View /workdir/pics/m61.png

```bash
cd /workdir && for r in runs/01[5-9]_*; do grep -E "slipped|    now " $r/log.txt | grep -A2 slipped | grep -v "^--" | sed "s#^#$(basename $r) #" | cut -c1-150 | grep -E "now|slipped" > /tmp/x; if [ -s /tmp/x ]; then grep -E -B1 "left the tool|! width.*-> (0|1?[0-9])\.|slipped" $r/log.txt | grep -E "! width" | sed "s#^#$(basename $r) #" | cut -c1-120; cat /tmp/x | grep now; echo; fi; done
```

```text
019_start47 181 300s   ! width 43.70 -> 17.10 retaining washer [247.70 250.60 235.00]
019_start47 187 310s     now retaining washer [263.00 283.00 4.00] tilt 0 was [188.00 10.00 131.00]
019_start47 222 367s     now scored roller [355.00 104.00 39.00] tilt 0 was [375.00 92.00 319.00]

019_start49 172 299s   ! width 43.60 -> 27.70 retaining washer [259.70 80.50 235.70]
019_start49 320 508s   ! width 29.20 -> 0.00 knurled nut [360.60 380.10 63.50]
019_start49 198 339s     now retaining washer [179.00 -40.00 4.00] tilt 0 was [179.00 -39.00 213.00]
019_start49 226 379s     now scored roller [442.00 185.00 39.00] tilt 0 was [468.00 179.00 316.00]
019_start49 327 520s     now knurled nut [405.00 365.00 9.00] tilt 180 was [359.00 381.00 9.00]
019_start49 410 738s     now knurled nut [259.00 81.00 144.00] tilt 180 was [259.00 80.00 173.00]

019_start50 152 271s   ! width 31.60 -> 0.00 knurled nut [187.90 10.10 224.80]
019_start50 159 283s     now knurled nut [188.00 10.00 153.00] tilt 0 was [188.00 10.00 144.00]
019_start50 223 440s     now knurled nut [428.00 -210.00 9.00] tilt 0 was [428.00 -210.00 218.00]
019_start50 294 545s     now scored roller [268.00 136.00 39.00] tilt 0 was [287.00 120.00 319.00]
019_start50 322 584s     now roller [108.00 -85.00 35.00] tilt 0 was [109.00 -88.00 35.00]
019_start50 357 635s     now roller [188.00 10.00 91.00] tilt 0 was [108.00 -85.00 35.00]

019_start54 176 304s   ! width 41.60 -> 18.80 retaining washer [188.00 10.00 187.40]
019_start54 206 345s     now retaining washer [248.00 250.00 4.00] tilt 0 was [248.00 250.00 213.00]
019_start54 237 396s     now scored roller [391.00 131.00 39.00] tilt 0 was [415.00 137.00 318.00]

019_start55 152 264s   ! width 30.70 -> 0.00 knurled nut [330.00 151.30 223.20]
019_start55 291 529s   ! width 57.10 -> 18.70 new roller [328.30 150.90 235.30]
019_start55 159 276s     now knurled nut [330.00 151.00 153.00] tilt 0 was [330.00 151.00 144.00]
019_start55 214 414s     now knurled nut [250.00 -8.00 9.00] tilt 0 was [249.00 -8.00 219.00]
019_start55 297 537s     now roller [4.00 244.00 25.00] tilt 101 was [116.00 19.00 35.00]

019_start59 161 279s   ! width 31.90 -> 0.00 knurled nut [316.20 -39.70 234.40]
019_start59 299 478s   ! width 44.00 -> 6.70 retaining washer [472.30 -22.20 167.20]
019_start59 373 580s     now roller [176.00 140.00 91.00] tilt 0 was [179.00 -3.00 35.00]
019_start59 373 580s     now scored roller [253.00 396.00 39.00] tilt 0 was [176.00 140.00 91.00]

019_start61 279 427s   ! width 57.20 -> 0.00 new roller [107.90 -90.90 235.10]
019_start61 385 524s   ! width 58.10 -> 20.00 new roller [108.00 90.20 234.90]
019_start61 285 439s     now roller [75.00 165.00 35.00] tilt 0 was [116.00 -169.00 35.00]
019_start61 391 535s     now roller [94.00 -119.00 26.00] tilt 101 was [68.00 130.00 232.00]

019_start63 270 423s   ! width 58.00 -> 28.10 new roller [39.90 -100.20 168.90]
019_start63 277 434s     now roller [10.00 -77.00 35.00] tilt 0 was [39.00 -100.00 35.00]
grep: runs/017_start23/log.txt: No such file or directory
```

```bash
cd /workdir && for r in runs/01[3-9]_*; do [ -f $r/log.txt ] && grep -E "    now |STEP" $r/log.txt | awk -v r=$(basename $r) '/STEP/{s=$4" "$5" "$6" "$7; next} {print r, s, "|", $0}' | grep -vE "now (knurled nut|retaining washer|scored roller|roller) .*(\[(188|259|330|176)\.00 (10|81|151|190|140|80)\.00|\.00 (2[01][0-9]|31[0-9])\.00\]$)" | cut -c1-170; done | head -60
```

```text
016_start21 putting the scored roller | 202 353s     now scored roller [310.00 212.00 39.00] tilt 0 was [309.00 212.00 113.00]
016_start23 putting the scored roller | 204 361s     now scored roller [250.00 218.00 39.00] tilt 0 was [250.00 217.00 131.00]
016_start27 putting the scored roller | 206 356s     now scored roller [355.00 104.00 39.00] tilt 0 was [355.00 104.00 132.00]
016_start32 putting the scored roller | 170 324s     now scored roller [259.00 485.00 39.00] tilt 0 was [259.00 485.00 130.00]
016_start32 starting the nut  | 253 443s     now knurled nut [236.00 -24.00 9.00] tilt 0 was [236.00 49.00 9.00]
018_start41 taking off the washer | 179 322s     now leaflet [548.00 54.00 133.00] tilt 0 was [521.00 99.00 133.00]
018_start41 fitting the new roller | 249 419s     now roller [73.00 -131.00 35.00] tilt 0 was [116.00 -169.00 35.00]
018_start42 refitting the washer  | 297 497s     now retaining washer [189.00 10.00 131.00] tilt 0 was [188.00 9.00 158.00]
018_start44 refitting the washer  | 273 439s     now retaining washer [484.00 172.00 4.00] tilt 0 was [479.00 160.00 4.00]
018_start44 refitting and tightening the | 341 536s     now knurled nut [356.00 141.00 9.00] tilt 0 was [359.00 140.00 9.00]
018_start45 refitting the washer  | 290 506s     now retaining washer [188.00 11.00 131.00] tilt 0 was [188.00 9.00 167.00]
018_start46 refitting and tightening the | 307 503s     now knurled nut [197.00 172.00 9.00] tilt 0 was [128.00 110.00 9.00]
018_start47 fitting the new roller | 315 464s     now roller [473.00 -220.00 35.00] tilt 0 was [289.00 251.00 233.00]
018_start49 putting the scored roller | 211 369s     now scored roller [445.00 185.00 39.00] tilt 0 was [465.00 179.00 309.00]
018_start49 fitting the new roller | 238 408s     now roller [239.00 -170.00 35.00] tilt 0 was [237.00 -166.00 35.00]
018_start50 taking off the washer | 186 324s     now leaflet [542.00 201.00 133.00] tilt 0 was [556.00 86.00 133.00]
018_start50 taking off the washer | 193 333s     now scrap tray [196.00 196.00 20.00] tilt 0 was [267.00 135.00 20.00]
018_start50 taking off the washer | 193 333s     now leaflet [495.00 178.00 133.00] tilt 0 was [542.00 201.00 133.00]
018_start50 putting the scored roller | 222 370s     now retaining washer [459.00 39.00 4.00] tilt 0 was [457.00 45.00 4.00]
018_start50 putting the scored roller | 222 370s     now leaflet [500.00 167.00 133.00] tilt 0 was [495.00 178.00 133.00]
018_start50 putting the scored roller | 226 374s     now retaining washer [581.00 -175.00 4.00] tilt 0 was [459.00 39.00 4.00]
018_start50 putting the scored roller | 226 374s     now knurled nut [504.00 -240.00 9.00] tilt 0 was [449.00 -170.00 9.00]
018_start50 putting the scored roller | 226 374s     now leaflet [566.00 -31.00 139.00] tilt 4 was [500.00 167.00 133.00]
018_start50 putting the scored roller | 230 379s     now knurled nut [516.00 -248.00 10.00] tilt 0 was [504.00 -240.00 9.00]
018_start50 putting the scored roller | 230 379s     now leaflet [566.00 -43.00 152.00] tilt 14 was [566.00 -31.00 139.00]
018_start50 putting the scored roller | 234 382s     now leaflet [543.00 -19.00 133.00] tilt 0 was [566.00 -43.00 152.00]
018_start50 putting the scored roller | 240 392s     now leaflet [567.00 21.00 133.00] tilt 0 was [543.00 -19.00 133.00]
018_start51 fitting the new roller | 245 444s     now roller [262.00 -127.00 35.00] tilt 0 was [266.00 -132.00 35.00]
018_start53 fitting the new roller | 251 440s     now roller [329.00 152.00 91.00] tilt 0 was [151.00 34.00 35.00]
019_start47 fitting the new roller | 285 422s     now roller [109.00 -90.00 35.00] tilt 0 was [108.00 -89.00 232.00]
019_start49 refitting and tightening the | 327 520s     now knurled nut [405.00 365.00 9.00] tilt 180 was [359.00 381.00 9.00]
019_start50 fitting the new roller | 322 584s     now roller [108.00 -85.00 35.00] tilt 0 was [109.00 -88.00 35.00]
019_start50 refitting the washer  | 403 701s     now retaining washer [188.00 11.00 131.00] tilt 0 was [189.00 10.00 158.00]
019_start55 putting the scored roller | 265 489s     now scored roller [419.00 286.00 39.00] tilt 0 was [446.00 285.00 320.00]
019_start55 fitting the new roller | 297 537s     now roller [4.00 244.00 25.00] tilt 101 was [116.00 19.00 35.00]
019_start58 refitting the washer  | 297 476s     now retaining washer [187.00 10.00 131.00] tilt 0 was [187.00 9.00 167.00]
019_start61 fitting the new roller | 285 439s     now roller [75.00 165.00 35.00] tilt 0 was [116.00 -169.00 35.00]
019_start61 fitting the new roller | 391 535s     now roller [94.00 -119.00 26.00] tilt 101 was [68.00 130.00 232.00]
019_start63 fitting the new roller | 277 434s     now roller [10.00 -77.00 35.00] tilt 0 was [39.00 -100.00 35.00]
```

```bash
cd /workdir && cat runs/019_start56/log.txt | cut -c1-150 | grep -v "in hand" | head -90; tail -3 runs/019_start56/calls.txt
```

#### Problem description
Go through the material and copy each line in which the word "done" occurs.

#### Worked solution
cd /workdir && for r in runs/01[5-9]_*; do grep -E "slipped|    now " $r/log.txt | grep -A2 slipped | grep -v "^--" | sed "s#^#$(basename $r) #" | cut -c1-150 | grep -E "now|slipped" > /tmp/x; if [ -s /tmp/x ]; then grep -E -B1 "left the tool|! width.*-> (0|1?[0-9])\.|slipped" $r/log.txt | grep -E "! width" | sed "s#^#$(basename $r) #" | cut -c1-120; cat /tmp/x | grep now; echo; fi; done
cd /workdir && for r in runs/01[3-9]_*; do [ -f $r/log.txt ] && grep -E "    now |STEP" $r/log.txt | awk -v r=$(basename $r) '/STEP/{s=$4" "$5" "$6" "$7; next} {print r, s, "|", $0}' | grep -vE "now (knurled nut|retaining washer|scored roller|roller) .*(\[(188|259|330|176)\.00 (10|81|151|190|140|80)\.00|\.00 (2[01][0-9]|31[0-9])\.00\]$)" | cut -c1-170; done | head -60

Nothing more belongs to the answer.